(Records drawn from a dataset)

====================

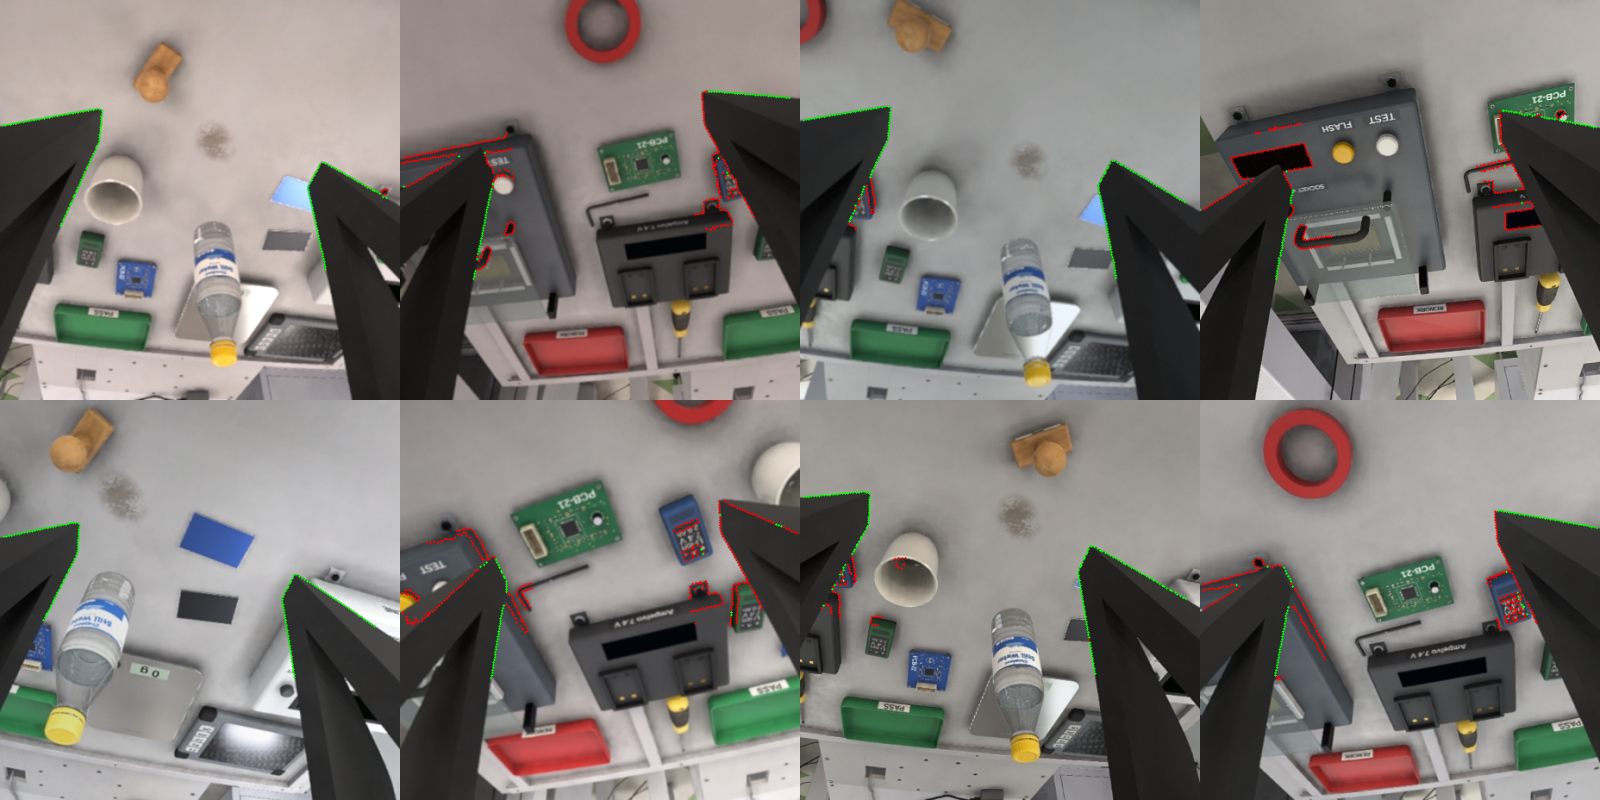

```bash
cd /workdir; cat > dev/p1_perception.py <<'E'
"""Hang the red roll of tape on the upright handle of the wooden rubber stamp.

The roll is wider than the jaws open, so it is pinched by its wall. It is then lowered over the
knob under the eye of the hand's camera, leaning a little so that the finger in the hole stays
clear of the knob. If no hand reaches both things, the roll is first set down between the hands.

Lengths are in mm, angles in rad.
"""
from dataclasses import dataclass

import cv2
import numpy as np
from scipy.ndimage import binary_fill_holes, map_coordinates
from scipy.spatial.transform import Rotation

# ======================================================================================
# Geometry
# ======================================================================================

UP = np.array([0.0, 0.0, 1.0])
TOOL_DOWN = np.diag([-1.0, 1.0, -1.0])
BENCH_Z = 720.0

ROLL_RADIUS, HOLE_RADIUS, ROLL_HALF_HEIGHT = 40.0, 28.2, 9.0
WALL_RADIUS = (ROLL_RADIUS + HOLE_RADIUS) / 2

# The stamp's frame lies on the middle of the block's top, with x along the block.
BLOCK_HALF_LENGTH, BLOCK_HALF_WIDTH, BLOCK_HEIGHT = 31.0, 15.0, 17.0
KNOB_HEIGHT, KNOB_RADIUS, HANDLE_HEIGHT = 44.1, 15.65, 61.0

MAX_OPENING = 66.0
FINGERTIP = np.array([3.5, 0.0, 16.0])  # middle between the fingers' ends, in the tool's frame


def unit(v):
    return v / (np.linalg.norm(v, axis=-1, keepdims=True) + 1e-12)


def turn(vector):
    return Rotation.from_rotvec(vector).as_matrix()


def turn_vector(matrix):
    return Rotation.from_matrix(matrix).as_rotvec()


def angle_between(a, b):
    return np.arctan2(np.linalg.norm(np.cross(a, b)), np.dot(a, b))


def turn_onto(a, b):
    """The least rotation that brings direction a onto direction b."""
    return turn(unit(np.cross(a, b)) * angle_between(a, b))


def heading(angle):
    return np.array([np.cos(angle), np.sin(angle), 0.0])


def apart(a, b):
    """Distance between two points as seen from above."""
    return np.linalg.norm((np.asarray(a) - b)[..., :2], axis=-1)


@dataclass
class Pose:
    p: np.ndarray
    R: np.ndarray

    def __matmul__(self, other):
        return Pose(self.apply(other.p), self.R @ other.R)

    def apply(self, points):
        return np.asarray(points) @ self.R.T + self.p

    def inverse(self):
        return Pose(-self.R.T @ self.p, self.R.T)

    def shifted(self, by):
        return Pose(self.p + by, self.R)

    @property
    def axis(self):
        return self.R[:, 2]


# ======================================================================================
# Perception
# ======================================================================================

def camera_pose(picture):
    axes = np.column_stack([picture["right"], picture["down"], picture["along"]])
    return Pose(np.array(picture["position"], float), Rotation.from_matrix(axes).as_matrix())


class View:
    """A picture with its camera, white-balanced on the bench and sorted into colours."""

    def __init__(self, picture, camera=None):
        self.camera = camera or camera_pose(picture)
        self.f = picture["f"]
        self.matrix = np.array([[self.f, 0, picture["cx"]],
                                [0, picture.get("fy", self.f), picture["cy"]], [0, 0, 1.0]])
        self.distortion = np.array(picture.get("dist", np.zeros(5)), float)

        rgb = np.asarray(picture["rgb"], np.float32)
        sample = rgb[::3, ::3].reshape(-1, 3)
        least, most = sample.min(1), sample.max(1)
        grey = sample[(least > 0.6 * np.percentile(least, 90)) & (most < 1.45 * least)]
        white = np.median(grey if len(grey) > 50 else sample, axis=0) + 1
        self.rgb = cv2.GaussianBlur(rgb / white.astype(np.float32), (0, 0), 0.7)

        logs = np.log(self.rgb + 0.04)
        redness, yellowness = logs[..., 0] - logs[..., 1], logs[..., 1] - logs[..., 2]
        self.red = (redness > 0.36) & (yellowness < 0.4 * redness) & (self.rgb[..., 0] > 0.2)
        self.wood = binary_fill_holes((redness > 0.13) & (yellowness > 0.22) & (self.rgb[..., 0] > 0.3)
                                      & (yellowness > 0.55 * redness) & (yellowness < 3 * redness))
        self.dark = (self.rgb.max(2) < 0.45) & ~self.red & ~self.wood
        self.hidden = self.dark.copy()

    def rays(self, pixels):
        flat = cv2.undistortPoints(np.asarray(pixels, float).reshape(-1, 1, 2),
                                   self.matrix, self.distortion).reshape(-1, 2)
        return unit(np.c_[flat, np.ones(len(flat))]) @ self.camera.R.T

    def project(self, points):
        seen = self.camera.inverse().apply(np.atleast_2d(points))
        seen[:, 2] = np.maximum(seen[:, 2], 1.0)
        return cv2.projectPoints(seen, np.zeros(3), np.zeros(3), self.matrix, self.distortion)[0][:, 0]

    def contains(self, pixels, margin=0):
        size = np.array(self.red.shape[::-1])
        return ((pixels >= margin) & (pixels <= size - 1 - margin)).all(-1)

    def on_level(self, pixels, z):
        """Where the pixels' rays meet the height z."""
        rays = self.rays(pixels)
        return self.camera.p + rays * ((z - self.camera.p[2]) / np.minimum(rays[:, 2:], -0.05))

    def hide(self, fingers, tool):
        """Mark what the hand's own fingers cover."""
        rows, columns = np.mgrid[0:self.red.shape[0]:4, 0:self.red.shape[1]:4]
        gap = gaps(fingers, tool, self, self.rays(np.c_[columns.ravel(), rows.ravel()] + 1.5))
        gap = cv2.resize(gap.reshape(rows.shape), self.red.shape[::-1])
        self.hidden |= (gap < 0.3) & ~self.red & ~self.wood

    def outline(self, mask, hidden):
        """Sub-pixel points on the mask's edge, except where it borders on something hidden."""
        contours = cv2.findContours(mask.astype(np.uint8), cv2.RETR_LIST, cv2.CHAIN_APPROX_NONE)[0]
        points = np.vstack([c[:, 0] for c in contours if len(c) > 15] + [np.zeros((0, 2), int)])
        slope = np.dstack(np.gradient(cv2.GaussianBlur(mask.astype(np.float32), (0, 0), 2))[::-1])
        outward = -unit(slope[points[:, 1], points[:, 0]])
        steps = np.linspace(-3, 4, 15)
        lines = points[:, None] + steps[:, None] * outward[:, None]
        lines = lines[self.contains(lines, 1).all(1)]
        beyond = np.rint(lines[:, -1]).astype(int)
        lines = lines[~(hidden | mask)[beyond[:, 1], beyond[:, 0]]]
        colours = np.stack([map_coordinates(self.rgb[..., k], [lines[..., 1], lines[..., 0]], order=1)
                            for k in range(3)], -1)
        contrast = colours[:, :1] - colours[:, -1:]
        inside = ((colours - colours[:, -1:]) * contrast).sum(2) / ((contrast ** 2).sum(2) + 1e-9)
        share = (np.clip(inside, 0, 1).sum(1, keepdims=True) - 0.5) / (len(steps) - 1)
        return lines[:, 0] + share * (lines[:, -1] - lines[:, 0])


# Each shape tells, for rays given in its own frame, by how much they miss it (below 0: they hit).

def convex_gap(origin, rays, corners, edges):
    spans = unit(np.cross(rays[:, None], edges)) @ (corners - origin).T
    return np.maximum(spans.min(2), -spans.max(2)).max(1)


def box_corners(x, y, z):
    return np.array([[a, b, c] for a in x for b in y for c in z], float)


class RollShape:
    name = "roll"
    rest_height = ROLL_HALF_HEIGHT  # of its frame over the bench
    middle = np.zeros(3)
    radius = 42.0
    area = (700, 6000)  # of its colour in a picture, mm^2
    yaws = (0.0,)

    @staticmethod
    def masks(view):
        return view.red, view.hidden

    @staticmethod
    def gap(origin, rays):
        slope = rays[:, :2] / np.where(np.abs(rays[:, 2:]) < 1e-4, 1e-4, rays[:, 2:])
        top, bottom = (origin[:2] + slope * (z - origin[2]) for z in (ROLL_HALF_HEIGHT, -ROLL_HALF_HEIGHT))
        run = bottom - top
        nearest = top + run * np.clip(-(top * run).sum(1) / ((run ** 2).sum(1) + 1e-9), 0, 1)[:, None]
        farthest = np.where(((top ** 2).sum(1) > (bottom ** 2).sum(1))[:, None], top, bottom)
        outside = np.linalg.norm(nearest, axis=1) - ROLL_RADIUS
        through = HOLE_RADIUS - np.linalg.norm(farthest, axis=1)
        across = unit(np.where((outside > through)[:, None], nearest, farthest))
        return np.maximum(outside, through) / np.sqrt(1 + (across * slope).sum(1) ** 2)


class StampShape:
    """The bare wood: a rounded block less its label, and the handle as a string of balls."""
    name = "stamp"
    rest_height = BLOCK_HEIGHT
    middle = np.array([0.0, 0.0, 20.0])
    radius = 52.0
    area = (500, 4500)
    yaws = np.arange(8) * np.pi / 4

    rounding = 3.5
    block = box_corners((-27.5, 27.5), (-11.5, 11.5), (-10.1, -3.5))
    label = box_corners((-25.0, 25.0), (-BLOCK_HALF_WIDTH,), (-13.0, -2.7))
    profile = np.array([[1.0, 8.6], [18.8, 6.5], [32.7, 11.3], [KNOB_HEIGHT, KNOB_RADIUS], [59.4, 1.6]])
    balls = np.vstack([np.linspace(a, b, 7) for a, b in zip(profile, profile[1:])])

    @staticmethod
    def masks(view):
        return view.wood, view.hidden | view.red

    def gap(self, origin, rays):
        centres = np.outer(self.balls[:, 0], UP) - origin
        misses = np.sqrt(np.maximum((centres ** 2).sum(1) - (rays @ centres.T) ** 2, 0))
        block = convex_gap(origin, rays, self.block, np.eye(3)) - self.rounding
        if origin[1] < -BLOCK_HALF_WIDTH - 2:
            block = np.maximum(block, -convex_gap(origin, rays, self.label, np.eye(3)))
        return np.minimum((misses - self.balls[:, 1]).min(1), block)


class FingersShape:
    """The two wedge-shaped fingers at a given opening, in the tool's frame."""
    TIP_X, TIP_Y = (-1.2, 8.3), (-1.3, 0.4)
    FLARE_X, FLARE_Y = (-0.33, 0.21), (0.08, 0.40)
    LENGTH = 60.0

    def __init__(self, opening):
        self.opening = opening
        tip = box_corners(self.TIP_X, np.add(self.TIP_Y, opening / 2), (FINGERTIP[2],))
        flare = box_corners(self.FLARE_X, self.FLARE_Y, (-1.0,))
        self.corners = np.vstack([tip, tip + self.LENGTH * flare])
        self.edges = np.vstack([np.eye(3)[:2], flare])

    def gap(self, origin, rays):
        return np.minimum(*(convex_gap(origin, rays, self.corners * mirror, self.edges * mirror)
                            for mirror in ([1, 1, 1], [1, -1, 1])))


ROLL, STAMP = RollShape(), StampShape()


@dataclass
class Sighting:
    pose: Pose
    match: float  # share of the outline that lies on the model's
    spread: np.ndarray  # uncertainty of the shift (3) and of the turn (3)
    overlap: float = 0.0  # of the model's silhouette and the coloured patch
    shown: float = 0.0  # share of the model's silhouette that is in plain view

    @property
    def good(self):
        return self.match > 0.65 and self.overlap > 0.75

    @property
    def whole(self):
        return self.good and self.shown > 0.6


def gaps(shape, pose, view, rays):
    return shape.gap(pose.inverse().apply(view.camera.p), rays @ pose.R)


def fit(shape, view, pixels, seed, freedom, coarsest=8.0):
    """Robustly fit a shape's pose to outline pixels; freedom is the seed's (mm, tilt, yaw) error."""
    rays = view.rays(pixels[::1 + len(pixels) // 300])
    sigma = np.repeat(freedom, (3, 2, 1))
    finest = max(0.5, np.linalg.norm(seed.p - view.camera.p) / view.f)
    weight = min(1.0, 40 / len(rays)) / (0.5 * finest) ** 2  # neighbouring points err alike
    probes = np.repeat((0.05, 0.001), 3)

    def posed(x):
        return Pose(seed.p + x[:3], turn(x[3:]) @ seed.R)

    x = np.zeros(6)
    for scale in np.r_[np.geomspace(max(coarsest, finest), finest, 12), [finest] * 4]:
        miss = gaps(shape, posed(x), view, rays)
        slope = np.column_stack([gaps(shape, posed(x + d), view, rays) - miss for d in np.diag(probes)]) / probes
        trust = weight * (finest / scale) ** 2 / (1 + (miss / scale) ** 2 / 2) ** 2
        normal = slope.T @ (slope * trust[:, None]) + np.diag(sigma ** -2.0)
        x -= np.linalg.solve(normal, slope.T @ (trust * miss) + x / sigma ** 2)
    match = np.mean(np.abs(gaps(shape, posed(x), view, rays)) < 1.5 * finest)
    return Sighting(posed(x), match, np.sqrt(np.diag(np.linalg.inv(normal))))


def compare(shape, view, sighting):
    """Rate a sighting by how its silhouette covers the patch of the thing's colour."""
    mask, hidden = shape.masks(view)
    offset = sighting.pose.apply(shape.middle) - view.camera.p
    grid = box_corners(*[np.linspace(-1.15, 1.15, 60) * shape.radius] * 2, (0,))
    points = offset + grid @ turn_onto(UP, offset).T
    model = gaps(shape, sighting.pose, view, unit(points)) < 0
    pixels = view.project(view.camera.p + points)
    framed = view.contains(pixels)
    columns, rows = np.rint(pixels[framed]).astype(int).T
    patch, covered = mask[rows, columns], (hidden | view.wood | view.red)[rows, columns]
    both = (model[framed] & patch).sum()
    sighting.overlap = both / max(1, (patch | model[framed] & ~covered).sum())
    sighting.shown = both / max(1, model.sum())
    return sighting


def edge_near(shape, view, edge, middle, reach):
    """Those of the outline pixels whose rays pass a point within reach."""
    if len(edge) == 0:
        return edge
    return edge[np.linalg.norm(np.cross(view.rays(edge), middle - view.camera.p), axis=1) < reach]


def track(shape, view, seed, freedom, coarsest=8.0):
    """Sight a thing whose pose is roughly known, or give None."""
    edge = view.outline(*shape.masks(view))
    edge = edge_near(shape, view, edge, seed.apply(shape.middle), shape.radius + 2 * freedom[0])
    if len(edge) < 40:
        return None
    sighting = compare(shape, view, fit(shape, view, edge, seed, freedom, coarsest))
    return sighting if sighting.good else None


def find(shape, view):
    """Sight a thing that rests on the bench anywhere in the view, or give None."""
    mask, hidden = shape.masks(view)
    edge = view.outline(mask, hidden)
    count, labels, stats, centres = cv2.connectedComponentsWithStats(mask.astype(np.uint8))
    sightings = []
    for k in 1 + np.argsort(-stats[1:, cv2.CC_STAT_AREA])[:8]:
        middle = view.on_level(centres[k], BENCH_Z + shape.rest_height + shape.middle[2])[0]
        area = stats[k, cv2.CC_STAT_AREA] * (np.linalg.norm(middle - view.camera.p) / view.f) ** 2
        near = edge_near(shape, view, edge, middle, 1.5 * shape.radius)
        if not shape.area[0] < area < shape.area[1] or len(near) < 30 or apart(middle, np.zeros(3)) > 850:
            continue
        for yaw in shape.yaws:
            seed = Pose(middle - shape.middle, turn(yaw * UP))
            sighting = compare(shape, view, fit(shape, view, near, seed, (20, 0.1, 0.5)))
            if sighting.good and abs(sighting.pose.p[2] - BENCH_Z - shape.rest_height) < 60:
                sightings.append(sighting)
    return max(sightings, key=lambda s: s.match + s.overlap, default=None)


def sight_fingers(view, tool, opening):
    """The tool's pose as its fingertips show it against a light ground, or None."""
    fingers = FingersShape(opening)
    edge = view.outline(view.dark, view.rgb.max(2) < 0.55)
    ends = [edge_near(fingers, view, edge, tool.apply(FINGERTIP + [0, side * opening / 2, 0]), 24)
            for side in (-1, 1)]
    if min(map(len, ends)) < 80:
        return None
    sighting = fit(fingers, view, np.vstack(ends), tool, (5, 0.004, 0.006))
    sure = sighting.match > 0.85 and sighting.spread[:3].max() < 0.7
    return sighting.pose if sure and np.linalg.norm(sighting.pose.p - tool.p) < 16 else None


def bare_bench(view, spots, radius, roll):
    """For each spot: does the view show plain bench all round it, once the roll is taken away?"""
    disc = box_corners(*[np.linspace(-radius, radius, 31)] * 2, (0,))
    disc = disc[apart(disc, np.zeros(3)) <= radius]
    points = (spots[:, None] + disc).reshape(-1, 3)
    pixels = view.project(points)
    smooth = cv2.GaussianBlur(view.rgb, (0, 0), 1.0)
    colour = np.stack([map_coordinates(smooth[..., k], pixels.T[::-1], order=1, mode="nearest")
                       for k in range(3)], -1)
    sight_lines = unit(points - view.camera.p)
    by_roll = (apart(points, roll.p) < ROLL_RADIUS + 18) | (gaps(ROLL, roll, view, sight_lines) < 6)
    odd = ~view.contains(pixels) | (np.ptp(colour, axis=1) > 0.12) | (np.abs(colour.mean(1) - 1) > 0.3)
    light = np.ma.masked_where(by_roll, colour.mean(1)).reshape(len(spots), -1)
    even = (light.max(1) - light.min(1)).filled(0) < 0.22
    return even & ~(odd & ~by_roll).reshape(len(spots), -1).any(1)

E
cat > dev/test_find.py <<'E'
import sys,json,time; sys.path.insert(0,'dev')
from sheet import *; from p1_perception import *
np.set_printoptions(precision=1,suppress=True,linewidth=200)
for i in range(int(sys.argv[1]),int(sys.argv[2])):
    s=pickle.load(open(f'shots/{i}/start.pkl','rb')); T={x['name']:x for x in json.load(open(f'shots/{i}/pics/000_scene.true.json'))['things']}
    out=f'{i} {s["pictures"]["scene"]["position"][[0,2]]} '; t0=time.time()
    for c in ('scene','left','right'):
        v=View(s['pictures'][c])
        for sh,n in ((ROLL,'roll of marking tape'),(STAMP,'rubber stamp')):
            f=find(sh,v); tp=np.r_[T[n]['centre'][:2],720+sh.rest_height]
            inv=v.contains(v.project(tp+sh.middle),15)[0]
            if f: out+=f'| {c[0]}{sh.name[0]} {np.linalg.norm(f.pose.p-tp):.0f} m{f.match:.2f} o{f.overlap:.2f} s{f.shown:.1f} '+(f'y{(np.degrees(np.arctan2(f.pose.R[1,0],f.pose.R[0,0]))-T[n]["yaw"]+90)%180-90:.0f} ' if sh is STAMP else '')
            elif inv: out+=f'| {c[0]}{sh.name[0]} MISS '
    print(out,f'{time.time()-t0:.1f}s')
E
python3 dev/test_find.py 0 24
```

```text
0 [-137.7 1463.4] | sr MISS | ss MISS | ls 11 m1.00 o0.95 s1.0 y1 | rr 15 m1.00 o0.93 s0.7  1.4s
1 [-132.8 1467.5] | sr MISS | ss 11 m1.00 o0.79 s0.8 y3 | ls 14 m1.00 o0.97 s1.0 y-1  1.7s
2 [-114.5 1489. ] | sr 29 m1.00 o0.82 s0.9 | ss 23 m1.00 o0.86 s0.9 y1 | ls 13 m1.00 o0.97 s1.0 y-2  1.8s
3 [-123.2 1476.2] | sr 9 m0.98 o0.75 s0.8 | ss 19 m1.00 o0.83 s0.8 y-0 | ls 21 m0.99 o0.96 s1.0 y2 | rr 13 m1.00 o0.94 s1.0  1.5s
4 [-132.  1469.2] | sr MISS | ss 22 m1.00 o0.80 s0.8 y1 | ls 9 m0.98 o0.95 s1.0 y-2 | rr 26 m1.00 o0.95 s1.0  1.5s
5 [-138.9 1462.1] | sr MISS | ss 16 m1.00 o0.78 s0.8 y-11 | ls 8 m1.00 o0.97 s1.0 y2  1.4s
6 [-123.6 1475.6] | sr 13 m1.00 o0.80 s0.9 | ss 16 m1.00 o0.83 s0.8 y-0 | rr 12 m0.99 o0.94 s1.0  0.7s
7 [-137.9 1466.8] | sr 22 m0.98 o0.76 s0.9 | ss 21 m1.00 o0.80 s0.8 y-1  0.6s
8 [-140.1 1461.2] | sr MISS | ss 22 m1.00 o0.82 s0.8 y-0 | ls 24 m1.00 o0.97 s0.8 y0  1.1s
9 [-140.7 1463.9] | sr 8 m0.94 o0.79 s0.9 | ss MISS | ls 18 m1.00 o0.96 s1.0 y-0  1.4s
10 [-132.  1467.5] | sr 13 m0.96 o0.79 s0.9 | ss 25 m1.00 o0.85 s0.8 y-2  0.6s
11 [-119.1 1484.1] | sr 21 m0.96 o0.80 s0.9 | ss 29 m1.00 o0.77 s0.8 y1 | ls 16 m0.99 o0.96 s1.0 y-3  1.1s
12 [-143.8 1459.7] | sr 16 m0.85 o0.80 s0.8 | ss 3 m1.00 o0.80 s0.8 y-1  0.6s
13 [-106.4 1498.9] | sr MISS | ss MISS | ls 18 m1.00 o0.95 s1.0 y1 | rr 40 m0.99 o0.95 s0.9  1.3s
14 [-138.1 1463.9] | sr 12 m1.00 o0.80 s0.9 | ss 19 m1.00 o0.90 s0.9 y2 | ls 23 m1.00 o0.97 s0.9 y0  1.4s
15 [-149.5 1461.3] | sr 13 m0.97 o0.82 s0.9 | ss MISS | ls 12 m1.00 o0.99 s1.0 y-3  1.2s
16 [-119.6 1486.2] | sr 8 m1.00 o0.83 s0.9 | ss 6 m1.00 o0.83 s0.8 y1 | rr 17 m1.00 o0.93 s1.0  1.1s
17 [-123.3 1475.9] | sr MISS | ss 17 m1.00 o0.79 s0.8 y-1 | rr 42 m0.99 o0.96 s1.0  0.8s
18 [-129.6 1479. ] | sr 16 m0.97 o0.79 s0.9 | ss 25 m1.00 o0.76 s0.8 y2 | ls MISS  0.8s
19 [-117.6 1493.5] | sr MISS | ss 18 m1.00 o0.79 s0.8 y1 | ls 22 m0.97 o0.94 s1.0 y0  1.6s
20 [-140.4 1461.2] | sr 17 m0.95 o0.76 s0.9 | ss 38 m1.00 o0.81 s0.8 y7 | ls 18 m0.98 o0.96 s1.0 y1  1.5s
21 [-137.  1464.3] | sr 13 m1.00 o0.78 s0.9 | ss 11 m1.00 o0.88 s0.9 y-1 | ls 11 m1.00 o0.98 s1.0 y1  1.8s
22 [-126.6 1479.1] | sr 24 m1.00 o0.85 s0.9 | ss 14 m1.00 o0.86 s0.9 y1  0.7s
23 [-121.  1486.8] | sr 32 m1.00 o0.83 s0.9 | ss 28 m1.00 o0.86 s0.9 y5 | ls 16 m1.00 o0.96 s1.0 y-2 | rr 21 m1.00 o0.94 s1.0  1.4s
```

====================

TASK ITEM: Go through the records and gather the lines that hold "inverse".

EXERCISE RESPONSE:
    def inverse(self):
        seen = self.camera.inverse().apply(np.atleast_2d(points))
    return shape.gap(pose.inverse().apply(view.camera.p), rays @ pose.R)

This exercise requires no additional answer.